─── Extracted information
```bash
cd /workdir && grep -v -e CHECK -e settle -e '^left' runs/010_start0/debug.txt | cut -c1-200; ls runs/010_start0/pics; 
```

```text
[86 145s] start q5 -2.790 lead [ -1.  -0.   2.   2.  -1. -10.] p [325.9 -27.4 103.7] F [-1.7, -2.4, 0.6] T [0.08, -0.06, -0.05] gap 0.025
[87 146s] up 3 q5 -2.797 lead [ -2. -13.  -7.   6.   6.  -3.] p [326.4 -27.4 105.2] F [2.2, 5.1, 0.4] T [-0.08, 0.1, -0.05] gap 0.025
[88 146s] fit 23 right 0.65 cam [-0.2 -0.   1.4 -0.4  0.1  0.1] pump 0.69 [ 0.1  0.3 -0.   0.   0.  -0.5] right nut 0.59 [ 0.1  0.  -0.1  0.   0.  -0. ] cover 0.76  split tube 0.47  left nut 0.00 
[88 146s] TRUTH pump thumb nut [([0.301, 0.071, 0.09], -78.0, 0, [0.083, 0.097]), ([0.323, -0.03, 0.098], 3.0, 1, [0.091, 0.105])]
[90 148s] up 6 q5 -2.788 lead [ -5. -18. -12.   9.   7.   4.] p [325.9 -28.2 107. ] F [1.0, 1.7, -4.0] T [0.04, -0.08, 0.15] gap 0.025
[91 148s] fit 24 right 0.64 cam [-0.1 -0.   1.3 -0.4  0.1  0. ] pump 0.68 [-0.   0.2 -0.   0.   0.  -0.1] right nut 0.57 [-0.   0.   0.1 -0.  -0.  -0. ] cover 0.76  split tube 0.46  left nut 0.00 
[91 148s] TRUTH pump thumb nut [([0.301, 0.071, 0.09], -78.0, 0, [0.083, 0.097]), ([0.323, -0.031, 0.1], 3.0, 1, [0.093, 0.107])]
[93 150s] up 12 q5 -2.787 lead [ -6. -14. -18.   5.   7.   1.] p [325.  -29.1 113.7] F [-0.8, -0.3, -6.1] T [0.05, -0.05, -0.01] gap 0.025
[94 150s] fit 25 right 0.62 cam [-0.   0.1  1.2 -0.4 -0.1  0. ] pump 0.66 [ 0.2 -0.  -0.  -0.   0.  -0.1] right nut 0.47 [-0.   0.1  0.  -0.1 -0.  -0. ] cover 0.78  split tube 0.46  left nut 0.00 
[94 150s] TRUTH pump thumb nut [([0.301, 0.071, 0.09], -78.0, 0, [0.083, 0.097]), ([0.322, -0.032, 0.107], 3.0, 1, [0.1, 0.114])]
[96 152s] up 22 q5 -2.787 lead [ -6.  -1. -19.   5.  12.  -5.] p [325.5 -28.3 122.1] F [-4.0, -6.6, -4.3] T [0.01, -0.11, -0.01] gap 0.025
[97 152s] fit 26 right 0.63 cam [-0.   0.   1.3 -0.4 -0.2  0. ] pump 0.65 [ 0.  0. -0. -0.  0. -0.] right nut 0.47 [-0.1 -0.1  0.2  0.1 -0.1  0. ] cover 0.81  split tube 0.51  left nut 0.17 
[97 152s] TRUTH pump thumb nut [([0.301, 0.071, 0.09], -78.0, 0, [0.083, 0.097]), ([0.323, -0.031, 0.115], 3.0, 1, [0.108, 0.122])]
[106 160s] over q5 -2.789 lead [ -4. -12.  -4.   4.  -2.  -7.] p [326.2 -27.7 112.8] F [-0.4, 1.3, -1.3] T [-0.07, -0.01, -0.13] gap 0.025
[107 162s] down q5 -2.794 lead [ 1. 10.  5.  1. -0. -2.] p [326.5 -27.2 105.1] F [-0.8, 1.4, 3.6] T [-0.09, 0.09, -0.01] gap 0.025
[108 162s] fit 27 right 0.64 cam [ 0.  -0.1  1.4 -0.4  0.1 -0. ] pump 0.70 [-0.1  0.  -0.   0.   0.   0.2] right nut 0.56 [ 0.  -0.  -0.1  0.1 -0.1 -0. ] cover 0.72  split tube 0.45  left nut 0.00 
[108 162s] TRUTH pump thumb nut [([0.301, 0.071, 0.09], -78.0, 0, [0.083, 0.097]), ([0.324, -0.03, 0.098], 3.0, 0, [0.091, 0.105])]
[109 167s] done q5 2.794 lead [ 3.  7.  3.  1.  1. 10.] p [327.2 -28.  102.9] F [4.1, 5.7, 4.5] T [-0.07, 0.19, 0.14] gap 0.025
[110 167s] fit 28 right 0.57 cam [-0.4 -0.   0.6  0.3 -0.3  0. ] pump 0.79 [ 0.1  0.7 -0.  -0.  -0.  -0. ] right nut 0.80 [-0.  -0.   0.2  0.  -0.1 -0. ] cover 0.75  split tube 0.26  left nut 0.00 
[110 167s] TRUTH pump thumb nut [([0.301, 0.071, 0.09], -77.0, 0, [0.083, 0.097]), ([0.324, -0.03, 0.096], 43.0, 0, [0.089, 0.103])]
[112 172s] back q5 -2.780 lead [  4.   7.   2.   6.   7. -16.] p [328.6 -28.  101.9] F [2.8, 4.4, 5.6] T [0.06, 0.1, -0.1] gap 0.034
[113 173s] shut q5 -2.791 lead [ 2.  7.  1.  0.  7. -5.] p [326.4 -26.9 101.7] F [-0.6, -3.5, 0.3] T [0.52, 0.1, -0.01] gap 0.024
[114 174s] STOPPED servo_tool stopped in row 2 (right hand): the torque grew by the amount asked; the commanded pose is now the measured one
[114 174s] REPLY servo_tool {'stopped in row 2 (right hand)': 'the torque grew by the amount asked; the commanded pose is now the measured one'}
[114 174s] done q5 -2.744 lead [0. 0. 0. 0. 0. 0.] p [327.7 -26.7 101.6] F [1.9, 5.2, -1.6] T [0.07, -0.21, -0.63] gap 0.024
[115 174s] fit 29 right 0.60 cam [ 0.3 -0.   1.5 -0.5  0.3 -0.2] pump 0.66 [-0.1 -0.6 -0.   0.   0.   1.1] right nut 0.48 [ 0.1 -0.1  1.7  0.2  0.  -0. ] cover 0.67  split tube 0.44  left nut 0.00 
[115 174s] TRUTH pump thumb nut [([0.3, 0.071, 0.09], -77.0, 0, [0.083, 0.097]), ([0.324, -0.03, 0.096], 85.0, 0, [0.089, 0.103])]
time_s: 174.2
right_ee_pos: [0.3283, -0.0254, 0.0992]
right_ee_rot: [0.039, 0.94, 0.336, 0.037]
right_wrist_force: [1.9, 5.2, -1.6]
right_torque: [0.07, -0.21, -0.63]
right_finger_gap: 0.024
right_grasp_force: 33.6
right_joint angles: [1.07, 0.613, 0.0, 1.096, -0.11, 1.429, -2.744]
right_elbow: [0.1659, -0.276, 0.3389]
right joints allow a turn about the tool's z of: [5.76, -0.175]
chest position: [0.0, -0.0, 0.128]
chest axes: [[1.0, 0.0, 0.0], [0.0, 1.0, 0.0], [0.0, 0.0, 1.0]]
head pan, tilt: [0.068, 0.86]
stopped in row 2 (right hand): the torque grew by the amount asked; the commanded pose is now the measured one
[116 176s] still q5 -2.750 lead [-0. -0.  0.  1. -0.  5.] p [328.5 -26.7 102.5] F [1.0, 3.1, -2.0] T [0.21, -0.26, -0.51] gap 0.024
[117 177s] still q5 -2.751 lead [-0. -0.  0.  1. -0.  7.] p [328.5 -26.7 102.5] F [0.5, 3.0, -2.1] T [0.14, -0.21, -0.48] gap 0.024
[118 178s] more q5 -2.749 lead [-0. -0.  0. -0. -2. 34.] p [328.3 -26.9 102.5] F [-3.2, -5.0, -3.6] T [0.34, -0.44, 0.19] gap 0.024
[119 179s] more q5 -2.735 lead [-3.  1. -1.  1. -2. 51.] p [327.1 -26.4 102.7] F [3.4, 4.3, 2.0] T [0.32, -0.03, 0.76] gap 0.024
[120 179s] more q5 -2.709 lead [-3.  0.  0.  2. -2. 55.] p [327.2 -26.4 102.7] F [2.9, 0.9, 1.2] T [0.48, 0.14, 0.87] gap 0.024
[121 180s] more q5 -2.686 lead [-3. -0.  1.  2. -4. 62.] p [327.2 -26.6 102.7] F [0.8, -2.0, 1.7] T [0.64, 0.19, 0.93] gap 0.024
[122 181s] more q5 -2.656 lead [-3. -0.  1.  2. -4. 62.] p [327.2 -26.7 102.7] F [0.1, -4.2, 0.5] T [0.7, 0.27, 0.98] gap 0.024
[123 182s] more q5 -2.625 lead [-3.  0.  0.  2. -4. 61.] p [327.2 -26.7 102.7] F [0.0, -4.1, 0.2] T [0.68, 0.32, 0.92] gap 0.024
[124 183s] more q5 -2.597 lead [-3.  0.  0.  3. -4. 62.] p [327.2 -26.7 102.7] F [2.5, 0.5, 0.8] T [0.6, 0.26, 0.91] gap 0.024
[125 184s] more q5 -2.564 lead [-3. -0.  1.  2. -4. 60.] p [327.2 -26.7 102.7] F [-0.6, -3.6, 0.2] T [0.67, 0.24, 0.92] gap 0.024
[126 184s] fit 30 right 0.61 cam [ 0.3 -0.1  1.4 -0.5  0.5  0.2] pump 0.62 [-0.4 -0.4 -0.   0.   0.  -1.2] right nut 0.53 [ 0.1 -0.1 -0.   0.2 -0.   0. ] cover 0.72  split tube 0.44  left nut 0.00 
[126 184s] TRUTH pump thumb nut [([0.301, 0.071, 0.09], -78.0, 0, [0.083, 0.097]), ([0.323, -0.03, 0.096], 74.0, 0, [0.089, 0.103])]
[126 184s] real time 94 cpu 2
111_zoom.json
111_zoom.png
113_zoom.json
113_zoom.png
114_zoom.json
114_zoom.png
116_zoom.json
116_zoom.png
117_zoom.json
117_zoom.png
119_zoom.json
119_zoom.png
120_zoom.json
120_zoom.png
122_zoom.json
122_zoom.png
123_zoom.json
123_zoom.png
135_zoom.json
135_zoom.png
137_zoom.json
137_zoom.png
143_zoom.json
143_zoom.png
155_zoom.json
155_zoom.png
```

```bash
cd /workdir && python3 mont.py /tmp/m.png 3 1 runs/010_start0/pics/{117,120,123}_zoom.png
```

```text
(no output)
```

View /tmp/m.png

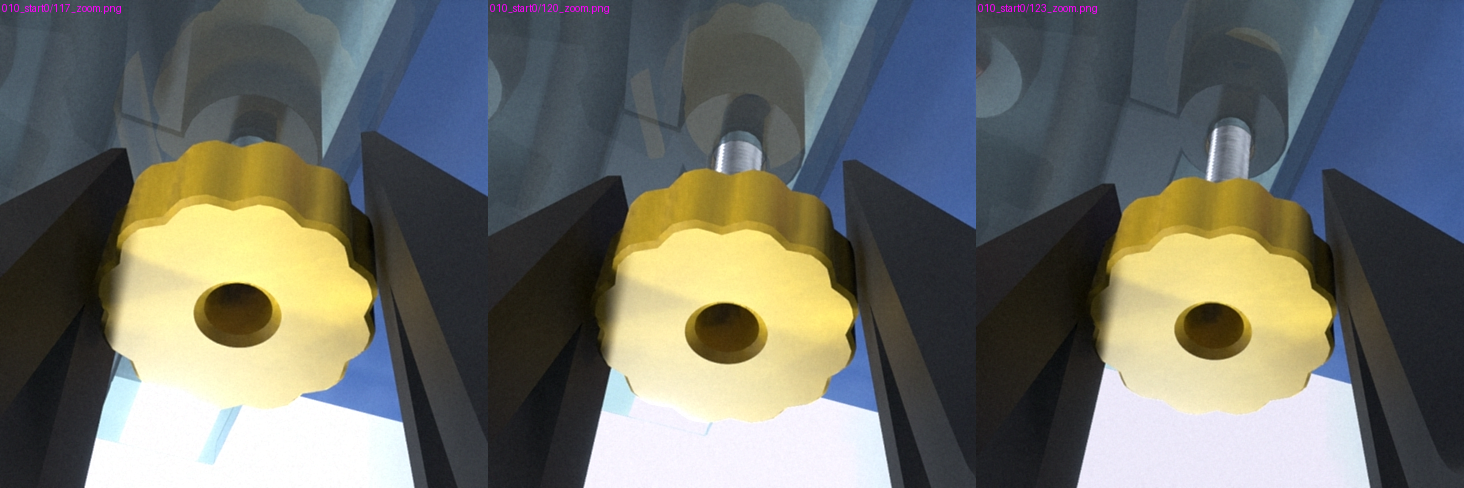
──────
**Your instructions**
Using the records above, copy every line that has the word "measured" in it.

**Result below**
[114 174s] STOPPED servo_tool stopped in row 2 (right hand): the torque grew by the amount asked; the commanded pose is now the measured one
[114 174s] REPLY servo_tool {'stopped in row 2 (right hand)': 'the torque grew by the amount asked; the commanded pose is now the measured one'}
stopped in row 2 (right hand): the torque grew by the amount asked; the commanded pose is now the measured one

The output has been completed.